Frederick VI (Danish and Norwegian: Frederik; 28 January 1768 – 3 December 1839) was King of Denmark from 13 March 1808 until his death in 1839 and King of Norway from 13 March 1808 to 7 February 1814. He was the last king of Denmark–Norway. From 1784 until his accession, he served as regent during his father's mental illness and was referred to as the "Crown Prince Regent" (Norwegian: kronprinsregent). For his motto he chose God and the just cause (Danish: Gud og den retfærdige sag) and since the time of his reign, succeeding Danish monarchs have also chosen mottos in the Danish language rather than the formerly customary Latin.[1][2] He was succeeded by his half cousin Christian.
Early life
Birth and family
The future King Frederick VI was born between 10 and 11 p.m. on 28 January 1768 in the Queen's Bedchamber at Christiansborg Palace, the royal residence in central Copenhagen.[3] He was the first child born to King Christian VII and Queen Caroline Mathilde of Denmark and Norway.[4] He was born 15 months after his parents' wedding, the day before his father's 19th birthday, and while his mother was just 16 years old. The king had shown little interest in the queen after the marriage and only reluctantly visited her in her chambers. The king's advisors had to step in, among other things with love letters written in the king's name, in an attempt to make the marriage lead to a pregnancy and thus an heir to the throne.[5]

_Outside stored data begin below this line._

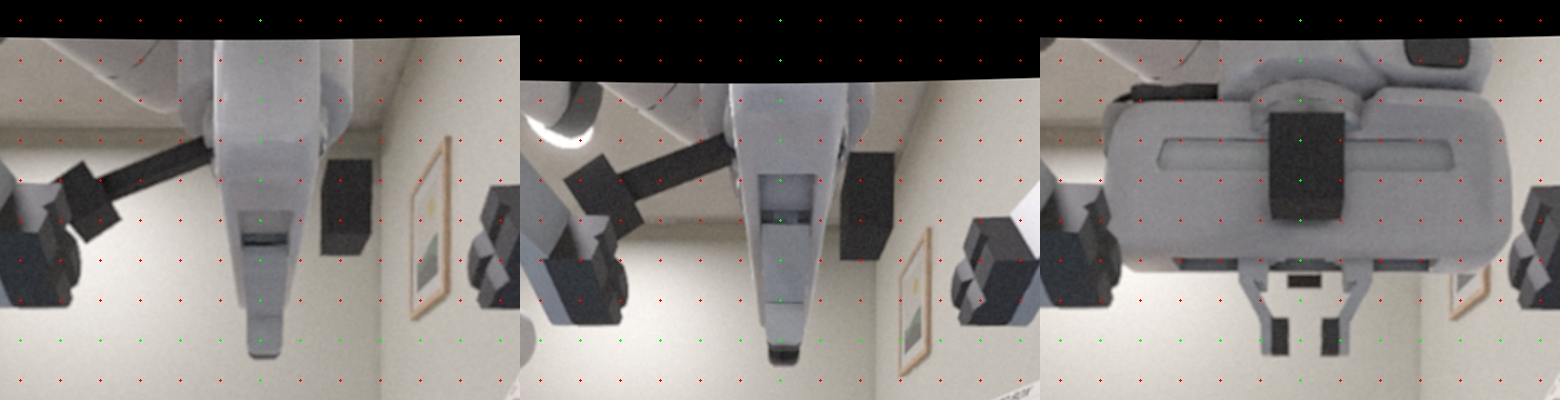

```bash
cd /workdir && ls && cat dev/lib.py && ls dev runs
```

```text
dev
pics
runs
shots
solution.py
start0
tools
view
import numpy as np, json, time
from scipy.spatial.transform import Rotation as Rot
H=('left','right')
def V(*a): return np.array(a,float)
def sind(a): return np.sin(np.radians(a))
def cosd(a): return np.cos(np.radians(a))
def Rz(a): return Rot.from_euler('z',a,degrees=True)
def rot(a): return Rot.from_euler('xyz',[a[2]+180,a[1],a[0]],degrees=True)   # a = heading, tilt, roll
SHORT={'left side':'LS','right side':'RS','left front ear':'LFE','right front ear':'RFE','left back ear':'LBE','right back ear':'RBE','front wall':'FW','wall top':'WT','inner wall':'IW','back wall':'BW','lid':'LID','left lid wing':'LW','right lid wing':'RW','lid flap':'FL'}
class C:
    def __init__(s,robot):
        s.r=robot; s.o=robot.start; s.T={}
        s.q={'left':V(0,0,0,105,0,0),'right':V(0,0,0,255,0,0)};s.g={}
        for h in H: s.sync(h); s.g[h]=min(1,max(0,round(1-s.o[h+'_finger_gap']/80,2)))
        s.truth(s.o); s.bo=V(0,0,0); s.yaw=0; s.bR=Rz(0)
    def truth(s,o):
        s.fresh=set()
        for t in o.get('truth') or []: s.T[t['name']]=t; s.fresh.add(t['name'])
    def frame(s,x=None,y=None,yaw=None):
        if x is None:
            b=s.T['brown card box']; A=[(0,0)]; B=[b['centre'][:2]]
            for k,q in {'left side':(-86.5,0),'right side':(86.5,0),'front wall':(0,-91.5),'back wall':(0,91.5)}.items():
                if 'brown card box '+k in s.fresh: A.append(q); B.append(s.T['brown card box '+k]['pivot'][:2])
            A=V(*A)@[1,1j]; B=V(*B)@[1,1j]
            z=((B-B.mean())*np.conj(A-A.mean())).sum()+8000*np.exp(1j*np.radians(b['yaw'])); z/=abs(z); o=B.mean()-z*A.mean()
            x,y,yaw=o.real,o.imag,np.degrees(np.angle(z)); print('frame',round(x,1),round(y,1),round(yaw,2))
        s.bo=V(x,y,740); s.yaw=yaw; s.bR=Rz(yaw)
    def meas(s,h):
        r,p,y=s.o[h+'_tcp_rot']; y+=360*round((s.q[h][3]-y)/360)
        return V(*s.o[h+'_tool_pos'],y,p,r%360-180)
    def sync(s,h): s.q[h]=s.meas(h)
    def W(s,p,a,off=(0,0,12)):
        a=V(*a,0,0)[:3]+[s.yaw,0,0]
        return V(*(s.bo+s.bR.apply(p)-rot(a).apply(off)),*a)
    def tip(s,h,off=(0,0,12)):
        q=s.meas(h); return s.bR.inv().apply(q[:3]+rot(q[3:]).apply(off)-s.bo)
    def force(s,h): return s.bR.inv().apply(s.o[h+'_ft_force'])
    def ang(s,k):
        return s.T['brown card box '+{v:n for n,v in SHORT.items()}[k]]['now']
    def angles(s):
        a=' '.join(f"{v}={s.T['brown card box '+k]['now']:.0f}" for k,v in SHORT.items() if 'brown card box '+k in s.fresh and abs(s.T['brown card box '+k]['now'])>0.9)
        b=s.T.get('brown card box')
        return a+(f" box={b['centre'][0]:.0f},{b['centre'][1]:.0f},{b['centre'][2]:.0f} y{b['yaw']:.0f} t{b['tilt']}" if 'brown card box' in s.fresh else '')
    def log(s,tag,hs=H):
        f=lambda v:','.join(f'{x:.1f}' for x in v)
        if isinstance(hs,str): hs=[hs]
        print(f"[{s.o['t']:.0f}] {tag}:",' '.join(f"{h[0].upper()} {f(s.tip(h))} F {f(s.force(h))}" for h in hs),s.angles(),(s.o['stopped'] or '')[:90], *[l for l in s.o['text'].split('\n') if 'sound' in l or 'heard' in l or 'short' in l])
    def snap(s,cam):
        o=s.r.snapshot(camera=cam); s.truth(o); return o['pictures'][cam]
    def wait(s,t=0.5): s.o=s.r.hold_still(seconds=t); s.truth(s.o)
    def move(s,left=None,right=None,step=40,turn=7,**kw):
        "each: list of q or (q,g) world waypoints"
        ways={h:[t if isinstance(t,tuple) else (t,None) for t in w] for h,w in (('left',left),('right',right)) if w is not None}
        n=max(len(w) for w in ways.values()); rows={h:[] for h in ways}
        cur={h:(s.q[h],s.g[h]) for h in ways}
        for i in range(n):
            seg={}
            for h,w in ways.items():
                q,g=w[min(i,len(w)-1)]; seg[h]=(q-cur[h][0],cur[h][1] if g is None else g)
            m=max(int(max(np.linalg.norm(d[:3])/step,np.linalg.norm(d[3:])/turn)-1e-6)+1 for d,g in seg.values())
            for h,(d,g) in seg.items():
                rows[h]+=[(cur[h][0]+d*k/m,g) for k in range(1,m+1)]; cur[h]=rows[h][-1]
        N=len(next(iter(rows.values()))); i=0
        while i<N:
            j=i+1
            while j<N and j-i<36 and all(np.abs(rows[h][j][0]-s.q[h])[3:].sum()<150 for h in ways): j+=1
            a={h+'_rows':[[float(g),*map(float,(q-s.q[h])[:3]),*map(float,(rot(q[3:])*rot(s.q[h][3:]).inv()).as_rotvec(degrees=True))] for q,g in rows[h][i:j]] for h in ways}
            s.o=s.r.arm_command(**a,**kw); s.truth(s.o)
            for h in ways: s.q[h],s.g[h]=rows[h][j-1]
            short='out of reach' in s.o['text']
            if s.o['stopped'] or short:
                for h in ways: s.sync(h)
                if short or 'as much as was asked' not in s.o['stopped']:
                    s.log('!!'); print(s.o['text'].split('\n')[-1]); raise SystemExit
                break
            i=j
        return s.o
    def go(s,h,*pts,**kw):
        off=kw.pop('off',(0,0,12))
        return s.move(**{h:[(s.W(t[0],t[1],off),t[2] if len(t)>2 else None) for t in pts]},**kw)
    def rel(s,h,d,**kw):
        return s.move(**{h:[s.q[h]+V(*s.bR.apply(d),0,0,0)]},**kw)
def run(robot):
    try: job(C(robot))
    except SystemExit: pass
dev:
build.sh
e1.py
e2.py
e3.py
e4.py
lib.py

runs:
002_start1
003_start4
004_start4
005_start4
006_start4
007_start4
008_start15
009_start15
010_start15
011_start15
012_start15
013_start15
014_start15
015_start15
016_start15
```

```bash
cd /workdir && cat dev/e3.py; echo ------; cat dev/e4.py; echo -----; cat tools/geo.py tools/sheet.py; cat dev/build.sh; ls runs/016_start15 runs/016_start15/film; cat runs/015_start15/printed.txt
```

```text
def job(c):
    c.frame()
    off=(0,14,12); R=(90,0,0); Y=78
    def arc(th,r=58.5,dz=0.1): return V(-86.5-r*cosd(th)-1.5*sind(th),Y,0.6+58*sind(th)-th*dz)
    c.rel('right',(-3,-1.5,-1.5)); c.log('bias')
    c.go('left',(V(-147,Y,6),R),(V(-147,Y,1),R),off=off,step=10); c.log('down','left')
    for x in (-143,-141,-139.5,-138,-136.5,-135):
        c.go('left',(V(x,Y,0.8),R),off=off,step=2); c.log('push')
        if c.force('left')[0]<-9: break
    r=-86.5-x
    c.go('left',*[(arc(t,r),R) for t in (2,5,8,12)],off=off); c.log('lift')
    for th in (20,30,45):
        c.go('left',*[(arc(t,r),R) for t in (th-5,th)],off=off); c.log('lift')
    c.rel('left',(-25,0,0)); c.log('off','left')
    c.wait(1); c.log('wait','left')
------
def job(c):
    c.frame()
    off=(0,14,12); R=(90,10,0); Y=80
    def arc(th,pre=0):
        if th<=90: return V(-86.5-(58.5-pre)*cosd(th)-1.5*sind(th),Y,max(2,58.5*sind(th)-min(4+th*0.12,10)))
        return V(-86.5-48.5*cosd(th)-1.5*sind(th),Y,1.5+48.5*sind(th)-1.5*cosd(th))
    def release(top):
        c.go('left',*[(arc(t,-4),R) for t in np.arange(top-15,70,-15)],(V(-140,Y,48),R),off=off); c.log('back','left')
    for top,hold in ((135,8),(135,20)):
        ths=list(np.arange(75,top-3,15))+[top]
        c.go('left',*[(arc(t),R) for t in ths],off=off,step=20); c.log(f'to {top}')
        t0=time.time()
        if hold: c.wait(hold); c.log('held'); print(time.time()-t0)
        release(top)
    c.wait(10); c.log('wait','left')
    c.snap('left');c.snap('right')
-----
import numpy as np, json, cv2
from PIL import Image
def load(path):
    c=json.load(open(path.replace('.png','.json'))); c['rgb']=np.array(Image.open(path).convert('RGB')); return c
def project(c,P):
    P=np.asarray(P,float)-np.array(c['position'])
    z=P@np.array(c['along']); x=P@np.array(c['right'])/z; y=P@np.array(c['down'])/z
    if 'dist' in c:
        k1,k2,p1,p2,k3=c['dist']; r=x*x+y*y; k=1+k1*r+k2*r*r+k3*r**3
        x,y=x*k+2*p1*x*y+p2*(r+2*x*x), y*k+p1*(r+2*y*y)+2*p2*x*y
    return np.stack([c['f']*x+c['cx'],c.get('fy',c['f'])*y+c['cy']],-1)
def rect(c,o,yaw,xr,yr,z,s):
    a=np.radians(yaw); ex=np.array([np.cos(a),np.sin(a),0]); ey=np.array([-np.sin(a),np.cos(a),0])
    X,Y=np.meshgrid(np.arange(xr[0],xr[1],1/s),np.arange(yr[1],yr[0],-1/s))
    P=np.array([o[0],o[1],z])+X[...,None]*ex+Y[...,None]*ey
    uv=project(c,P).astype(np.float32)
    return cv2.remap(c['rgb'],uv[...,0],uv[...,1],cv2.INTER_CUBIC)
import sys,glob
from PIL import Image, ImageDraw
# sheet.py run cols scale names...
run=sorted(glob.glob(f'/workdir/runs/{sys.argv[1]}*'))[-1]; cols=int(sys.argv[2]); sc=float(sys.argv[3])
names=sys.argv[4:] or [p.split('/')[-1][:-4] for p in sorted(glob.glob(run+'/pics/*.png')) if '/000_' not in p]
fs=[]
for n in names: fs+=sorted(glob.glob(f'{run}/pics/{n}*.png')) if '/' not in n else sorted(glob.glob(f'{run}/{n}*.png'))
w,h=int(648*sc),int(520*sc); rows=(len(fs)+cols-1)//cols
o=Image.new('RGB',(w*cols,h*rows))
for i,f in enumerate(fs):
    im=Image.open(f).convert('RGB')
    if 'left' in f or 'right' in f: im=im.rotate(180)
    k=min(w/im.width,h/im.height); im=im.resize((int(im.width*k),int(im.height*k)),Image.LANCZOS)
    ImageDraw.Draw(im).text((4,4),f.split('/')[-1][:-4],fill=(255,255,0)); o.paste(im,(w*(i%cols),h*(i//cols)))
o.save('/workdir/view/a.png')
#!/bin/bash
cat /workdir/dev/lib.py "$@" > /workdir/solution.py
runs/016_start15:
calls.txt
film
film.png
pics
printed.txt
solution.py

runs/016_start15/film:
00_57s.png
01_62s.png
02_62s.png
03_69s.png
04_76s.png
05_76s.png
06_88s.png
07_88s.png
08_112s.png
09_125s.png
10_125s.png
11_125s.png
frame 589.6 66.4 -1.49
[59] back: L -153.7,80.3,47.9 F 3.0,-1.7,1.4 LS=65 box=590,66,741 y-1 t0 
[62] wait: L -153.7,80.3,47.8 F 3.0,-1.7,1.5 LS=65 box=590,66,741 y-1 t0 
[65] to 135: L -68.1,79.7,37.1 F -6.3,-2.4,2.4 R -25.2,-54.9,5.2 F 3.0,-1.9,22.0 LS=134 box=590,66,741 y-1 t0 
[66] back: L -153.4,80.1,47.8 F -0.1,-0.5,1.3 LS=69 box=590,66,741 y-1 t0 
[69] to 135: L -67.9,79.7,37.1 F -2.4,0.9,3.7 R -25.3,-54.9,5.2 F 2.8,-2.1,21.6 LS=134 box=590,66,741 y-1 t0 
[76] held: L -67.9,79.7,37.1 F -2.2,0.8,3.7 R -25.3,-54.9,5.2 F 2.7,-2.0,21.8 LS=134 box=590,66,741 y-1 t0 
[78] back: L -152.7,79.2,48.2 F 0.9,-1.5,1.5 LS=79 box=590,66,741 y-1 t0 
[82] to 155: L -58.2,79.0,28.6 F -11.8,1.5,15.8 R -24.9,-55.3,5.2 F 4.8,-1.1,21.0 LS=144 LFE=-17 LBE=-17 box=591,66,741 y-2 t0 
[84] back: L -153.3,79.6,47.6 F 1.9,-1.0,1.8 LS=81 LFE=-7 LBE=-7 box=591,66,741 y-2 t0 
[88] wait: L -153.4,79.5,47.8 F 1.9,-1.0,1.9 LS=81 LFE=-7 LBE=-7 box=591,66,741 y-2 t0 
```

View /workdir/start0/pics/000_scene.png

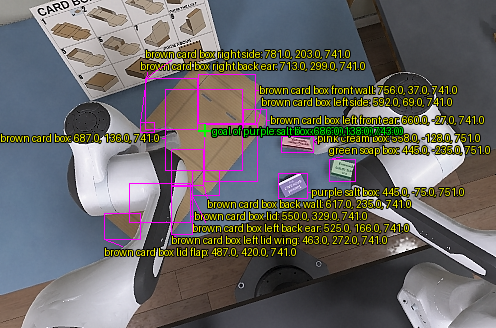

At the time of Crown Prince Frederick's birth, conditions at the Danish court were characterized by Christian VII's increasing mental illness, including suspected schizophrenia expressed by catatonic periods. In the resulting intrigues and power struggles which followed, Christian's personal physician, the progressive and radical thinker Johann Friedrich Struensee, became the king's advisor and rose steadily in power during the late 1760s, and from 1770 to 1772, Struensee was de facto regent of the country. Struensee soon also became the confidant of Queen Caroline Mathilde, Frederick's mother, partly because during a smallpox epidemic in the autumn of 1769, in which over 1,000 children died, he successfully inoculated Crown Prince Frederick with good results. In doing so, Struensee won the gratitude and trust of the neglected queen and soon became her lover as well. It is widely believed that Struensee was also the biological father of Prince Frederick's only sister Princess Louise Augusta, who was born in 1771.[7]
Both the Queen and Struensee were ideologically influenced by Enlightenment thinkers such as Voltaire and Jean-Jacques Rousseau. Therefore, the queen also fully approved the harsh education recommended by Struensee for the crown prince, who was perceived as weak and needed to be strengthened physically and mentally. While Struensee was in power, the young Frederick was raised at Hirschholm Palace following an interpretation of the educational approach advocated by Rousseau in his famous work Émile. Instead of receiving direct instruction, Frederick was expected to learn everything through his own efforts through playing with two commoner boys as per Struensee's instructions.[8]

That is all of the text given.